Fragilidade das relações inspira Júlia Rezende no ótimo ‘Ponte Aérea’

Foram cinco anos desde que Júlia Rezende começou a trabalhar no projeto que virou Ponte Aérea. O filme estreou na última quinta. É ótimo. Mas não foram cinco anos de dedicação exclusiva. No intervalo, aconteceram Meu Passado Me Condena 1 e 2. Convidada a dirigir o primeiro, Júlia saiu-se muito bem. O filme estourou, deu-lhe confiança como diretora (e a confiança do mercado). Ela filmou o 2, que agora monta. A todas essas, Ponte Aérea ficou pronto, estreou. Para Júlia, é um filme mais pessoal. “Ah, fui eu que escrevi, e isso faz toda a diferença na hora de filmar. Não renego Meu Passado. Nãããoooo. Adoro trabalho com o Fábio (Porchat) e a Miá (Mello). Mas o Ponte Aérea é o ‘meu’ filme geracional. Havia lido o sociólogo polonês Zygmunt Bauman e fiquei siderada pelo conceito dele do amor líquido. É uma coisa da minha geração, o ficar sem se envolver de verdade, a fragilidade dos laços humanos, e eu queria mostrar o que há por trás dessa atitude.”

Ponte Aérea é sobre um casal que se conhece por conta de um problema de aeroporto. O voo deles é desviado para BH, eles passam a noite no hotel e, de desconhecidos, tornam-se amantes de uma noite. Ela é uma executiva paulista, ele um bon-vivant carioca, um grafiteiro.

Envolvem-se, mas tudo vem muito rápido para o personagem de Caio Blat. Seu pai está morrendo, ele descobre que tem um meio-irmão, e que terá de assumir esse garoto.

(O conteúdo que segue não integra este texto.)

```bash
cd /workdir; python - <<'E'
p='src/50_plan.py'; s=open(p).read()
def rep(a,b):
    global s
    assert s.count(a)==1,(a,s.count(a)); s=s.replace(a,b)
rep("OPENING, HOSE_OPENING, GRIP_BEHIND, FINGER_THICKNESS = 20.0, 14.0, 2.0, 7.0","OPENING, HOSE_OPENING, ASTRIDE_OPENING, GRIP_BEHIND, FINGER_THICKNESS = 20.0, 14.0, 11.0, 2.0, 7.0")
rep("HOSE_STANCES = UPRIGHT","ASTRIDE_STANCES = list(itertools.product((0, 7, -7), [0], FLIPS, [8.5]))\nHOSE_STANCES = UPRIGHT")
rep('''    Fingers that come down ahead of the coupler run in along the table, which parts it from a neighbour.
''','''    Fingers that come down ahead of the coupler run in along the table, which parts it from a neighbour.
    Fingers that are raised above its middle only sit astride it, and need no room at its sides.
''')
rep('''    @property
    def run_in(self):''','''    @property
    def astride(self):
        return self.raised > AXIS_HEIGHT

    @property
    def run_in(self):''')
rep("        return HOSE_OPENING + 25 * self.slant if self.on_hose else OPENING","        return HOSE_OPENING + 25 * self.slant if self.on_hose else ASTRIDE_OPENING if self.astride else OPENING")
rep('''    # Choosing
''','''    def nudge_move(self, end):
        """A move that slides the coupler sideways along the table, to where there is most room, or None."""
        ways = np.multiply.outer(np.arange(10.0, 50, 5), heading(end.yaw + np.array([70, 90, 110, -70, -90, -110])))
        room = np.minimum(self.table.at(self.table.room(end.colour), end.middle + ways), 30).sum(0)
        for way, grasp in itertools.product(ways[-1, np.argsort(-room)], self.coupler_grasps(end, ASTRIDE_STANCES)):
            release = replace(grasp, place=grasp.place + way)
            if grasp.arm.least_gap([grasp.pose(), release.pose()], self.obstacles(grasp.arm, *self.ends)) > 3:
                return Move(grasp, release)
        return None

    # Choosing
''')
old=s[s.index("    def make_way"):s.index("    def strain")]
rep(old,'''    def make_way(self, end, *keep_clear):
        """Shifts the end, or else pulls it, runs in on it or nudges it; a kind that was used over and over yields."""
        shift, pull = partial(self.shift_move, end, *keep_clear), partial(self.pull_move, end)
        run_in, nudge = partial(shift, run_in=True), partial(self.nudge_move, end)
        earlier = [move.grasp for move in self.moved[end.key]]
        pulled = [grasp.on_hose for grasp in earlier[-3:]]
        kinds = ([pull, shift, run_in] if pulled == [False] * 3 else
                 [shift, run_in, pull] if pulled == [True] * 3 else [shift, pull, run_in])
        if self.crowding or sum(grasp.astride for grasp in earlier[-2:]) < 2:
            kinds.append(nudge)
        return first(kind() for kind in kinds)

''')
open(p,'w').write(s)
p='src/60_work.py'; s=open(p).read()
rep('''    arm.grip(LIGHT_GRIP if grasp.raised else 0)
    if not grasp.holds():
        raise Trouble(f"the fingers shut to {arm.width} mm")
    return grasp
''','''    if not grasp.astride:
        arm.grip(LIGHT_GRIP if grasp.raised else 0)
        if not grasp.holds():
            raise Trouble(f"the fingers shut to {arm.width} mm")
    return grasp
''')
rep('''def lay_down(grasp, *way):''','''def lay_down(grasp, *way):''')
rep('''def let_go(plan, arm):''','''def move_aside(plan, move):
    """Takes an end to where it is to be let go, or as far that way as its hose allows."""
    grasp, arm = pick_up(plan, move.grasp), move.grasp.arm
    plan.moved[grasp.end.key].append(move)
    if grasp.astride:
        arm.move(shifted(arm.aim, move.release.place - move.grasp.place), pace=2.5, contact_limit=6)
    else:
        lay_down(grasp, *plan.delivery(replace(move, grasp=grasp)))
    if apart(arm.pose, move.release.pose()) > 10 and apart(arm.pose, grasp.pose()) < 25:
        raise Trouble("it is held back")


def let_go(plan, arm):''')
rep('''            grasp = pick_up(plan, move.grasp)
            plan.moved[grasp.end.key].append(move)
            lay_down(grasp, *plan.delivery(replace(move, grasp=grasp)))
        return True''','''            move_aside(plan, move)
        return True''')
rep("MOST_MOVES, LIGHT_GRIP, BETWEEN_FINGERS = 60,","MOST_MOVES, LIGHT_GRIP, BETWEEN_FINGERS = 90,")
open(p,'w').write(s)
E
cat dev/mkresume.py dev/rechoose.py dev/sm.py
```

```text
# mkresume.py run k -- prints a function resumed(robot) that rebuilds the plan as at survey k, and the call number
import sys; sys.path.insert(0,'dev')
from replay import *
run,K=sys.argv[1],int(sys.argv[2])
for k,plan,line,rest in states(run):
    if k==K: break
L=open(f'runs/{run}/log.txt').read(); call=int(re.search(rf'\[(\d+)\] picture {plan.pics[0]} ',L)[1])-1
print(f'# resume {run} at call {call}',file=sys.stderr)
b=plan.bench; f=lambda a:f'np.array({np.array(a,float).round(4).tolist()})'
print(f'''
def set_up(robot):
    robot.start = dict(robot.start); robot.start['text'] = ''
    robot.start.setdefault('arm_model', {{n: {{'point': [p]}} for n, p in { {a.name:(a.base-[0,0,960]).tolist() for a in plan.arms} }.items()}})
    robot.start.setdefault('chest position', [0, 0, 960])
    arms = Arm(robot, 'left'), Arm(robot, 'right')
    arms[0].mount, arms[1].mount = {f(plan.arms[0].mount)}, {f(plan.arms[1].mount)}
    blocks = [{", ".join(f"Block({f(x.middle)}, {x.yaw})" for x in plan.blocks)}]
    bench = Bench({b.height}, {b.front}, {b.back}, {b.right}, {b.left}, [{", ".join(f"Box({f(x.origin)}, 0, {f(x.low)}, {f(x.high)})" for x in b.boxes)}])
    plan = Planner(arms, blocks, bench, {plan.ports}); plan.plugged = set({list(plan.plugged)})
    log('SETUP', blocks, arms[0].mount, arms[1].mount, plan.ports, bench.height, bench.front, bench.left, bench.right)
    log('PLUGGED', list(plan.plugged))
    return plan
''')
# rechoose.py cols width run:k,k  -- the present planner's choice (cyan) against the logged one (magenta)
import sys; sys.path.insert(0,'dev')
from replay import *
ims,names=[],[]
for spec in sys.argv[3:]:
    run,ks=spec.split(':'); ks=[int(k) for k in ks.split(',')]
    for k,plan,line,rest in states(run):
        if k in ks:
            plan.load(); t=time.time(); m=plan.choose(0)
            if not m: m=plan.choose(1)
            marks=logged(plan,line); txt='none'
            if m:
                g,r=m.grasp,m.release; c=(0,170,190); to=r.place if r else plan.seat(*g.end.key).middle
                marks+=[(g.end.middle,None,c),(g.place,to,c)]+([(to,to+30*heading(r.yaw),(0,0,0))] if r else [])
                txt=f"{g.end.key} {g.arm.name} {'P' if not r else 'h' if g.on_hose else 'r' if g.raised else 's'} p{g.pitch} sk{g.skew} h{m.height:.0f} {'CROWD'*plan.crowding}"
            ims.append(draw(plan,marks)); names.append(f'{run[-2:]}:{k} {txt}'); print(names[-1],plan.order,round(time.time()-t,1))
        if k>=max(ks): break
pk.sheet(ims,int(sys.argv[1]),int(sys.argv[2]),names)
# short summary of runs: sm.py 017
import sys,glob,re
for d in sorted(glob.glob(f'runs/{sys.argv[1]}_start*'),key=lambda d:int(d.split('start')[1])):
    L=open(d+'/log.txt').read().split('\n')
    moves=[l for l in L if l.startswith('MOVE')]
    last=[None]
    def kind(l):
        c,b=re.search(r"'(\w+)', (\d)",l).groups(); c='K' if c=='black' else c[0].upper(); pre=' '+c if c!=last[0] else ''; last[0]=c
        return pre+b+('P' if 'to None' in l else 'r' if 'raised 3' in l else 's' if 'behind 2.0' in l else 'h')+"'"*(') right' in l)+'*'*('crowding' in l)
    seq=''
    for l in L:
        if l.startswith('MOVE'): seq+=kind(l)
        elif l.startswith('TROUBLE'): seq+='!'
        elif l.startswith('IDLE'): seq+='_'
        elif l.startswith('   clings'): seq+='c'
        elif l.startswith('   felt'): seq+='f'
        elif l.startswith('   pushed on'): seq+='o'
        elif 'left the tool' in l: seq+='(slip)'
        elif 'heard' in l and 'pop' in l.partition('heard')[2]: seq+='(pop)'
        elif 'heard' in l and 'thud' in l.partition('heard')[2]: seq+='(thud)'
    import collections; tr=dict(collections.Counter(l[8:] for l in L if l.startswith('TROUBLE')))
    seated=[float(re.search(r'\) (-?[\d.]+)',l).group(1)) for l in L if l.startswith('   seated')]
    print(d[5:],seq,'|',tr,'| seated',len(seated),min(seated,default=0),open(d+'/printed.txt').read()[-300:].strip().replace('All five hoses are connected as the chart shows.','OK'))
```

Assumir uma mulher, um quase filho (pela diferença de idade com o irmão). É demais. Caio surta. Como Danton Mello em Superai, como os vitelloni de Os Boas-Vidas, de Federico Fellini, ele é um garoto crescido, com medo de amadurecer. Há um gato na história. Chama-se, não por acaso, Feline.

Assim como se inspirou em Bauman, Júlia escreveu Ponte Aérea para Caio Blat. Na entrevista que deu ao jornal O Estado de S. Paulo, o ator já falara de sua proximidade com a diretora. “Sou amigo da Júlia há muito tempo, fui padrinho do casamento dela com Sílvio Guindane, que também é meu amigo e, no filme, faz meu melhor amigo.” Embora as diferenças entre Rio e São Paulo, cariocas e paulistas, esteja no centro de Ponte Aérea, Júlia nunca se preocupou com o fato de Caio ser paulista. “Confiava no talento dele e sabia que, com o figurino adequado, algumas tatuagens e maquiagem de bronzeamento, ele faria o carioca típico, o rato de praia. Só tive de trabalhar com ele o sotaque, botar uns SSs a mais para fazer o Caio chiar.”

Com Caio na cabeça, restava a Júlia escolher sua ‘paulista’. “Letícia (Colin) tem feito teatro, cinema, TV. É atriz de musicais. Conheci-a através de meu pai (o cineasta Sérgio Rezende). Fizemos uma audição, Letícia foi ótima com o Caio. Já tinha a minha dupla.” O que houve depois foi muito ensaio para colocar a dupla na pele dos personagens, e os diálogos na embocadura de ambos. Foi um filme em família. Marisa Leão produz, Júlia, sua filha (com Sérgio Rezende) dirige, a outra filha, Maria, é a montadora. “Minha mãe é um sonho de produtora. Dá todo apoio para a gente. E a Maria, que já montava enquanto eu filmava, me deu algumas ideias muito boas. Filmei planos adicionais que ela considerava necessários para a finalização de certas cenas. E a Maria tinha razão. O filme flui melhor, embora sejam coisas pequenas que o espectador nem nota.”

Ponte Aérea remonta a uma tradição de comédias românticas que talvez tenha tido em Todas as Mulheres do Mundo, de Domingos Oliveira, seu melhor exemplo. Paulo José, em Todas as Mulheres, já vivia o dilema de desistir das demais mulheres por amor a Leila Diniz.

Júlia sente-se lisonjeada quando o repórter diz que Ponte Aérea, de certa forma, é o Todas as Mulheres para 2015. “Num mundo cada vez mais dinâmico e veloz, a verdade é que as pessoas têm medo de amar”, a diretora e roteirista reflete, pegando carona em Zygmunt Bauman. Menos ela. Para Sílvio Guindane e Júlia, não têm essa de amor líquido. Assumiram a ligação, estão felizes na carreira e no amor.

As informações são do jornal O Estado de S. Paulo.